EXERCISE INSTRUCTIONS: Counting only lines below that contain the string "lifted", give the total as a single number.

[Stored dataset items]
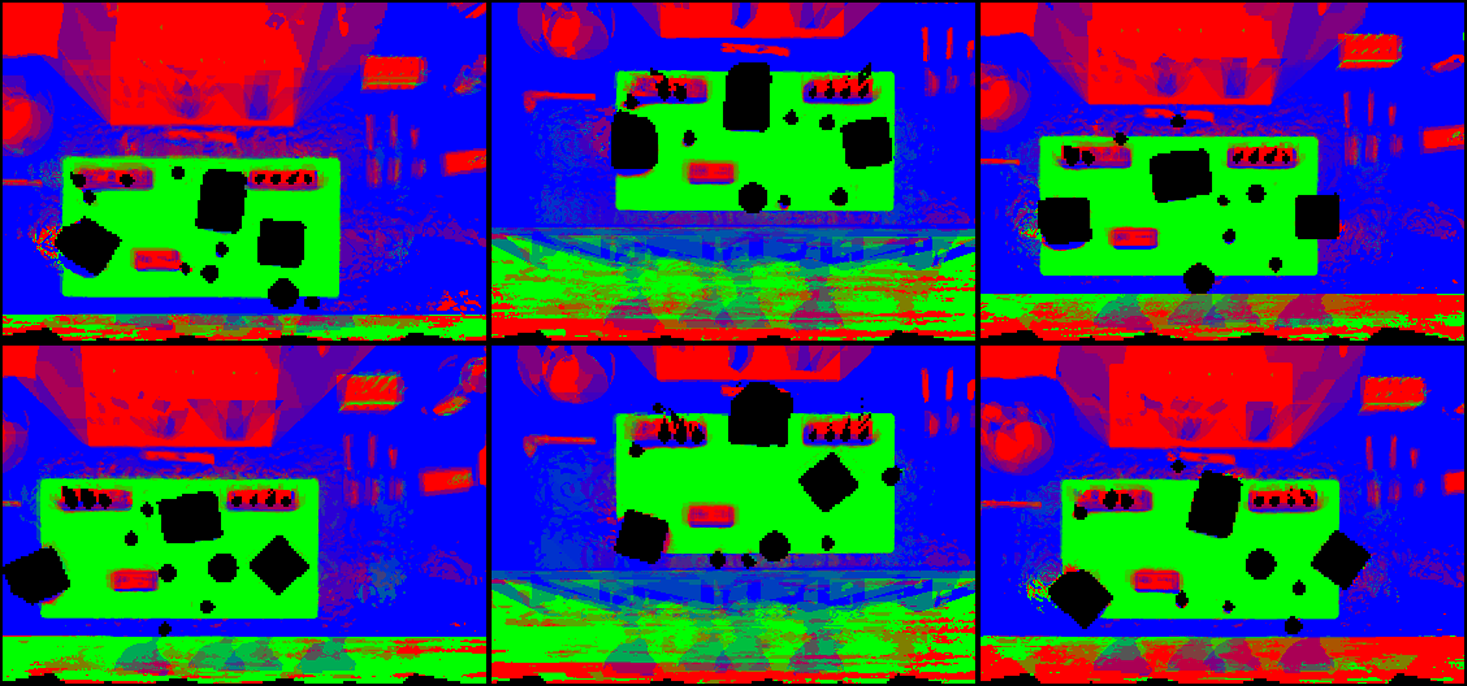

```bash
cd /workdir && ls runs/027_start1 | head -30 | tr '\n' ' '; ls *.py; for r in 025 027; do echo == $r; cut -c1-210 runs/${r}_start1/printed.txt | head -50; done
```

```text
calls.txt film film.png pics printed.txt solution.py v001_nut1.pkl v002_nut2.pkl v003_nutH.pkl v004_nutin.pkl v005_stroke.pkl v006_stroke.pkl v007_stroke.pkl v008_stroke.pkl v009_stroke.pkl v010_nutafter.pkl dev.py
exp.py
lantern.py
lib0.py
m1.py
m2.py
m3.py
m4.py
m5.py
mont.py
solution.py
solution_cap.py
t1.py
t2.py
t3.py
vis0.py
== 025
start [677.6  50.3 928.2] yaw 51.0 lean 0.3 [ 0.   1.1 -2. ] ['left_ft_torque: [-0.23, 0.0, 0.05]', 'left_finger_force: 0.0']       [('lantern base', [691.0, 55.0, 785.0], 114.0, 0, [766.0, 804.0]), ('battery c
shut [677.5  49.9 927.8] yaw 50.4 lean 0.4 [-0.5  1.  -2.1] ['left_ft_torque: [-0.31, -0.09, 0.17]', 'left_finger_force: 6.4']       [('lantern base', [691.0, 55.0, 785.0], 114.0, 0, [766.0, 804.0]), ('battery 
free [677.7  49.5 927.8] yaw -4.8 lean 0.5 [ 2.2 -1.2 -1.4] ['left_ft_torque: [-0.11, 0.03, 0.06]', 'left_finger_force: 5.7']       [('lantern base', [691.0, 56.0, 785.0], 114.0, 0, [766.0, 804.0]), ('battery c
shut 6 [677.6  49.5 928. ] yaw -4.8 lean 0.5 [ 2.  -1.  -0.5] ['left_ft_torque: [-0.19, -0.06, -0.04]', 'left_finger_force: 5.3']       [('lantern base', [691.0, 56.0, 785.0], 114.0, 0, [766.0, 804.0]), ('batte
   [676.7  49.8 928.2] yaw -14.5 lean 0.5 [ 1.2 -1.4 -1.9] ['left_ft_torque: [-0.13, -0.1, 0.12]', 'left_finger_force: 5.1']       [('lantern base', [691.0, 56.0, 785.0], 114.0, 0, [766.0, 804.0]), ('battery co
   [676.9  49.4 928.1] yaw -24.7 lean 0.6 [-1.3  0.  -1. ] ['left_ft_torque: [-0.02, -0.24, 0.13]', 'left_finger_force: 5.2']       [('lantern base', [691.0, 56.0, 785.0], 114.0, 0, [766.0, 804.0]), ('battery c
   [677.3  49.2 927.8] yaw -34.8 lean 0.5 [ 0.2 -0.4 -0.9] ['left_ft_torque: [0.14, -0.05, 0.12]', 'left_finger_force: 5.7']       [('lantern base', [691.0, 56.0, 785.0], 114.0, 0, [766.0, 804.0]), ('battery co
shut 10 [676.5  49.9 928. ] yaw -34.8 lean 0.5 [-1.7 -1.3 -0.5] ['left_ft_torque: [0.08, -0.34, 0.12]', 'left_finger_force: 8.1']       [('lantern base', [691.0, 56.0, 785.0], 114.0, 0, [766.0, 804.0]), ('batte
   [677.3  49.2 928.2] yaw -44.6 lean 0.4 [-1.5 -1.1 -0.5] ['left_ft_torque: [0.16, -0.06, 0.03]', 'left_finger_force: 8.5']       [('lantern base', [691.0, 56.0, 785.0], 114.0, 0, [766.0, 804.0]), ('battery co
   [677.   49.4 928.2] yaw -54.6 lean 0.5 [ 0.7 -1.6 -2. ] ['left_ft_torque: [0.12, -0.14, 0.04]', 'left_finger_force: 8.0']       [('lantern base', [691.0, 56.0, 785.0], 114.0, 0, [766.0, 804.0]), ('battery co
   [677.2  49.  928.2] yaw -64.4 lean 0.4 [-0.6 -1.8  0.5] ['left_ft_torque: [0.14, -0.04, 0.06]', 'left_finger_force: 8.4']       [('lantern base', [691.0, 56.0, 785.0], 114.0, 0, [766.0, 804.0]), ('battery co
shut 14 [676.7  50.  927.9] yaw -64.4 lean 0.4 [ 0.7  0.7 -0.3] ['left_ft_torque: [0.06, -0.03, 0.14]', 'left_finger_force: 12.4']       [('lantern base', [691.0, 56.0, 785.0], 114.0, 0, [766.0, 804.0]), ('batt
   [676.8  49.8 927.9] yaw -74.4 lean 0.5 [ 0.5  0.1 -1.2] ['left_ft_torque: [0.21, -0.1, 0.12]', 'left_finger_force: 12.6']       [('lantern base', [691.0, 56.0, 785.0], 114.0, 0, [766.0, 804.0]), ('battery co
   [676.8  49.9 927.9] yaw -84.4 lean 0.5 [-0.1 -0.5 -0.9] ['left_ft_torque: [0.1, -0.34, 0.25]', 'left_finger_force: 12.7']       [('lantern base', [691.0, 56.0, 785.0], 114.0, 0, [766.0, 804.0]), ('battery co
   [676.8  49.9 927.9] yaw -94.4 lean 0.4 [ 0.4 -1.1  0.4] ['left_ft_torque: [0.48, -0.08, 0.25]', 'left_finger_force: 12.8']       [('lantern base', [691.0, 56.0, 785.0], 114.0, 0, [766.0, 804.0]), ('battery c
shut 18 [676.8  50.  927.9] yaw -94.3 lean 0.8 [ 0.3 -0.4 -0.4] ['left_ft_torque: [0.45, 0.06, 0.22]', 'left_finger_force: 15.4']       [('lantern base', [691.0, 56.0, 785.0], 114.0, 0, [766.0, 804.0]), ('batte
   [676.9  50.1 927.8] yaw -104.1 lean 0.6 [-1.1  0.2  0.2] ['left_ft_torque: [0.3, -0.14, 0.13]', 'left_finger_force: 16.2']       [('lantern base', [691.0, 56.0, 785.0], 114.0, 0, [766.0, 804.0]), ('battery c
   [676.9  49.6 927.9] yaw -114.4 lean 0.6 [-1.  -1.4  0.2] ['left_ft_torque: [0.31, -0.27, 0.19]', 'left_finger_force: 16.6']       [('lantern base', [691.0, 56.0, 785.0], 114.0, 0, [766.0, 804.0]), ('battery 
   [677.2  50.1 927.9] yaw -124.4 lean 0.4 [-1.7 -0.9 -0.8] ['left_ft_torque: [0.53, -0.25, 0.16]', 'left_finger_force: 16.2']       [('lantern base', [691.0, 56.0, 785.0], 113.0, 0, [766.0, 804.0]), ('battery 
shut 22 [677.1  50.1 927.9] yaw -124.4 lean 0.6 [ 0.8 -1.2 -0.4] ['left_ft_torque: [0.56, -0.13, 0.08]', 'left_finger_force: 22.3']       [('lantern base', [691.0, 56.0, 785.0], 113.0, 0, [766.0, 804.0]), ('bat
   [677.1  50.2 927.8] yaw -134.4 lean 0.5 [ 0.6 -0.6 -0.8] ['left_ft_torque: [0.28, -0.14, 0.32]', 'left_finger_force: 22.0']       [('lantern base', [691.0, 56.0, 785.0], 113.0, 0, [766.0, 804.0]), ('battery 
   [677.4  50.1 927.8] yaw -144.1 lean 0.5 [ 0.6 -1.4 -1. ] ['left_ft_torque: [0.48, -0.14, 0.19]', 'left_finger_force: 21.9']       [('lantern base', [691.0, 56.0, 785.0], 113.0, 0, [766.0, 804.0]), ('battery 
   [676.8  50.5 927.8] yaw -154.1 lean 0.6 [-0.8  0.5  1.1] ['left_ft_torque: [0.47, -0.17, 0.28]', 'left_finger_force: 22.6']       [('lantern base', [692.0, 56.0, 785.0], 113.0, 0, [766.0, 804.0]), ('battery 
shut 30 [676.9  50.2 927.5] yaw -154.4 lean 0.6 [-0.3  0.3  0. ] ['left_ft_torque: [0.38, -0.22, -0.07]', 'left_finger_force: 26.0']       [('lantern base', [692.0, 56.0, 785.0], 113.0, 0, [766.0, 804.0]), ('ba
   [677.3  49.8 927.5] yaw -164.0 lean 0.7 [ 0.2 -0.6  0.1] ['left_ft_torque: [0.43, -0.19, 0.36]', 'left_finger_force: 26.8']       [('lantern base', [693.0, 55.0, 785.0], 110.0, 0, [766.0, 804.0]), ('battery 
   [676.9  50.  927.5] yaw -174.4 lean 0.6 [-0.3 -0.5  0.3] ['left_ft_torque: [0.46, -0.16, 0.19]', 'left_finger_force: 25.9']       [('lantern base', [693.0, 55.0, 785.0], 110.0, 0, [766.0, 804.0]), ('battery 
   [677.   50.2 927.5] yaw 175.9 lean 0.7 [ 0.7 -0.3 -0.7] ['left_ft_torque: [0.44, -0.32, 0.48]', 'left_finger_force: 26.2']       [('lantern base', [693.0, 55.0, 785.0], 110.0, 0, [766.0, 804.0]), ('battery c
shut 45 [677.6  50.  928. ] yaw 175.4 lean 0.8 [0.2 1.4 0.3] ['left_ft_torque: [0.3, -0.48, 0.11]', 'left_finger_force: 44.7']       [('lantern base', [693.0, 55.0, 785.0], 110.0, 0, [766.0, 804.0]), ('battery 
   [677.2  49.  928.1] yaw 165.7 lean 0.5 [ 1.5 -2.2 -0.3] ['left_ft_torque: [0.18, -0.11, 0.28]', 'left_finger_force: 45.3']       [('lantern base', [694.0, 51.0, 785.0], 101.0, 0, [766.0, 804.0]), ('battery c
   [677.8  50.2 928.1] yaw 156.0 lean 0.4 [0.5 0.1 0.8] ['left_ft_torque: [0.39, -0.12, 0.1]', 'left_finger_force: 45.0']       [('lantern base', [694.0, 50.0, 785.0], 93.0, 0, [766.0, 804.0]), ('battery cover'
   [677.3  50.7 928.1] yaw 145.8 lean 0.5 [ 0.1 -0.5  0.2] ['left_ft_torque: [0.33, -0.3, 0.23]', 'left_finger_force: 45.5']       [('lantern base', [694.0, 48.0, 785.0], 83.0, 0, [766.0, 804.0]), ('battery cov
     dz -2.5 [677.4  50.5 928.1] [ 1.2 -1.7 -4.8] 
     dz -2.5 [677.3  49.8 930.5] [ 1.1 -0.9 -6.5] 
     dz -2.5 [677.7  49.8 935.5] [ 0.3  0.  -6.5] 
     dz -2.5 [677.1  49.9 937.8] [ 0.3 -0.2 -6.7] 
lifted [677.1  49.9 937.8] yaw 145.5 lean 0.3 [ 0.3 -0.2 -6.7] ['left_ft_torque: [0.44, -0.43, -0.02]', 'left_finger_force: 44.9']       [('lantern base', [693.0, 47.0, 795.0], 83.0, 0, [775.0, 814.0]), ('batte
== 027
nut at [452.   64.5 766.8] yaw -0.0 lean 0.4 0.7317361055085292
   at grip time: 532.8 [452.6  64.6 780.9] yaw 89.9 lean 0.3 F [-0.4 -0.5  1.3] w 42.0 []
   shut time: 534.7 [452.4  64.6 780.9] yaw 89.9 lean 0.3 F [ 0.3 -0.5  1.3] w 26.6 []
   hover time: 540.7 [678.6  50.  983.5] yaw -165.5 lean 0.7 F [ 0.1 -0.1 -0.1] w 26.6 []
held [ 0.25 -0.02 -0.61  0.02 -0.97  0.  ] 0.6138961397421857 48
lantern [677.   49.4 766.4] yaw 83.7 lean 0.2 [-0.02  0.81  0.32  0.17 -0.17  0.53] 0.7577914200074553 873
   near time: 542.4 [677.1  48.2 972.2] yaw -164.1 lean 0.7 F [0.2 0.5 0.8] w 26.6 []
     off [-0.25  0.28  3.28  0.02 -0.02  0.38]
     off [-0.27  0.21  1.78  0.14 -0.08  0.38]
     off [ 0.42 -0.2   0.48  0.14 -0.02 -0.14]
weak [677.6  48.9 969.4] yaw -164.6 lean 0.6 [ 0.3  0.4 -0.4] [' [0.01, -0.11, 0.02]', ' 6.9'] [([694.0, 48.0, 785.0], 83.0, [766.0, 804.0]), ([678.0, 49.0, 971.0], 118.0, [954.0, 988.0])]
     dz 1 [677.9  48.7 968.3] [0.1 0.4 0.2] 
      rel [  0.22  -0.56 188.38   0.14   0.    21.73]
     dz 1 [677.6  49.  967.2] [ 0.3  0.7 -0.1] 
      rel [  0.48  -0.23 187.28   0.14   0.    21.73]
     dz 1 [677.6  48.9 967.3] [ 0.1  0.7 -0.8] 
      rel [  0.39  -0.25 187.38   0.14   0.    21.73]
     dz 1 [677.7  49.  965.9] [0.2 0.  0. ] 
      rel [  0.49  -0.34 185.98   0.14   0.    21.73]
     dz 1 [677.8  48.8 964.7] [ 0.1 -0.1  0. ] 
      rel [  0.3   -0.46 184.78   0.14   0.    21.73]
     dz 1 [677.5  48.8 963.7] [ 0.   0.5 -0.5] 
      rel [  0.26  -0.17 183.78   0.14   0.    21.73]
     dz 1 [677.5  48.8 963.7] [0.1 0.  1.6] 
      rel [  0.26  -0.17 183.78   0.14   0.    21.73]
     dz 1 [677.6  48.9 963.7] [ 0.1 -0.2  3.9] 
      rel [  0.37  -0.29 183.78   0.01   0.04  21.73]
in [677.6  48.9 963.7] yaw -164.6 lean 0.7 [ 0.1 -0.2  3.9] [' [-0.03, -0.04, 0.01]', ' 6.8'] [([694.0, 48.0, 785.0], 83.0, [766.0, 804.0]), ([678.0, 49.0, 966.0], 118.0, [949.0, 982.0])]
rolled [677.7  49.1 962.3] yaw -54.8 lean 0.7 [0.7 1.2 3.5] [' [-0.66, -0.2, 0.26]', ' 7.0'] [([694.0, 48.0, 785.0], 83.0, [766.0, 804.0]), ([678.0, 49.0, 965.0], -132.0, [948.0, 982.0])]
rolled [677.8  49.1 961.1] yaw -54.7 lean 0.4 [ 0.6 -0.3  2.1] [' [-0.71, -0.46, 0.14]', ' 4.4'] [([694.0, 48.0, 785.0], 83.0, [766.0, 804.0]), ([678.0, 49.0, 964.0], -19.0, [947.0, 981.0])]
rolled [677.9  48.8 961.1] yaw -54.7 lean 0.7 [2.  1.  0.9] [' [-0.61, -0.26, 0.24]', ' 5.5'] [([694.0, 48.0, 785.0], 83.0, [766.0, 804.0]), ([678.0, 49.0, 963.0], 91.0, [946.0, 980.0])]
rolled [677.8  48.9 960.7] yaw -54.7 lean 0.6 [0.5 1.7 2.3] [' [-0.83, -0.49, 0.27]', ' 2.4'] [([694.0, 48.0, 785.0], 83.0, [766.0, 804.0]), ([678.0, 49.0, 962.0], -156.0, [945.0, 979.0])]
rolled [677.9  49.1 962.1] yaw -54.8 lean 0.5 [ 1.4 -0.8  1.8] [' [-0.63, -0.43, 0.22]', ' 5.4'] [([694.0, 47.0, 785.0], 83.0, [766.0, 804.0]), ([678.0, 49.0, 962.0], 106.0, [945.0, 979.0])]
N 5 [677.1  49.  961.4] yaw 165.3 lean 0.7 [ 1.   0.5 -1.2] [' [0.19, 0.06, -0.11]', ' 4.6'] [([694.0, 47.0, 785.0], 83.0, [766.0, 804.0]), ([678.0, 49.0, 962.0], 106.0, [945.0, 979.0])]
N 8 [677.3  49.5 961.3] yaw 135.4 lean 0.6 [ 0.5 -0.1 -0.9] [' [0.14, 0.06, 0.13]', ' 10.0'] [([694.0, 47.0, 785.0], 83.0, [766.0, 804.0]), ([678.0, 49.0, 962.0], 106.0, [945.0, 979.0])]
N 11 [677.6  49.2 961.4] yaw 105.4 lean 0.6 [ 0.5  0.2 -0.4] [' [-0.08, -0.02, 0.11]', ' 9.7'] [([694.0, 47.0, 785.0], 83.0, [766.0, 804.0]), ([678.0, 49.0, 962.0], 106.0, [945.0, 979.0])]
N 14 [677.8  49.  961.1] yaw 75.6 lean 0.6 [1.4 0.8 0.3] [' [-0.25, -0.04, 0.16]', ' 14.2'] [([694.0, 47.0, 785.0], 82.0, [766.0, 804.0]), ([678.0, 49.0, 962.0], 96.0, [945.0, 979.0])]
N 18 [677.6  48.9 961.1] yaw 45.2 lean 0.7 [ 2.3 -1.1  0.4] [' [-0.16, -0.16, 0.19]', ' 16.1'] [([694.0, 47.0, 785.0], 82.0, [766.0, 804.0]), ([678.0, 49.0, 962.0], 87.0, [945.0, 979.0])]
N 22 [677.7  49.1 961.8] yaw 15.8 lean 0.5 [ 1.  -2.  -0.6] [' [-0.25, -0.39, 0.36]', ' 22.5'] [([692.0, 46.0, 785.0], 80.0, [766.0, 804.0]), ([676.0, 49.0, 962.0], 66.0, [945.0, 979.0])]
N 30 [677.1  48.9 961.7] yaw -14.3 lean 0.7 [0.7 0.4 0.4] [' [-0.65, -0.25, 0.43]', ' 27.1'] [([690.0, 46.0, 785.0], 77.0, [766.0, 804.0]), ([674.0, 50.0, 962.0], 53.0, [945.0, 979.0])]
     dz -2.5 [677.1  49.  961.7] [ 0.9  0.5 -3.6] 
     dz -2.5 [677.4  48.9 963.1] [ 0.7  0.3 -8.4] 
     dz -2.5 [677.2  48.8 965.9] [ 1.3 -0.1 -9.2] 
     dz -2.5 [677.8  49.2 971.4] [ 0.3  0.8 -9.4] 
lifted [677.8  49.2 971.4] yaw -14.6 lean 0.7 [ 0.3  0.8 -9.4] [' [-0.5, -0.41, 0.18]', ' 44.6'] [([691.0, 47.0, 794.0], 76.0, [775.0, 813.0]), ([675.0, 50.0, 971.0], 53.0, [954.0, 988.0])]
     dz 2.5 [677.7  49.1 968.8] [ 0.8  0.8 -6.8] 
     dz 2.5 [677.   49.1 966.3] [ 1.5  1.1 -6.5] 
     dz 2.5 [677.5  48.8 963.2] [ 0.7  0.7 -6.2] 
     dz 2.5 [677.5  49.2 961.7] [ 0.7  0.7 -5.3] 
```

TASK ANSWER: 2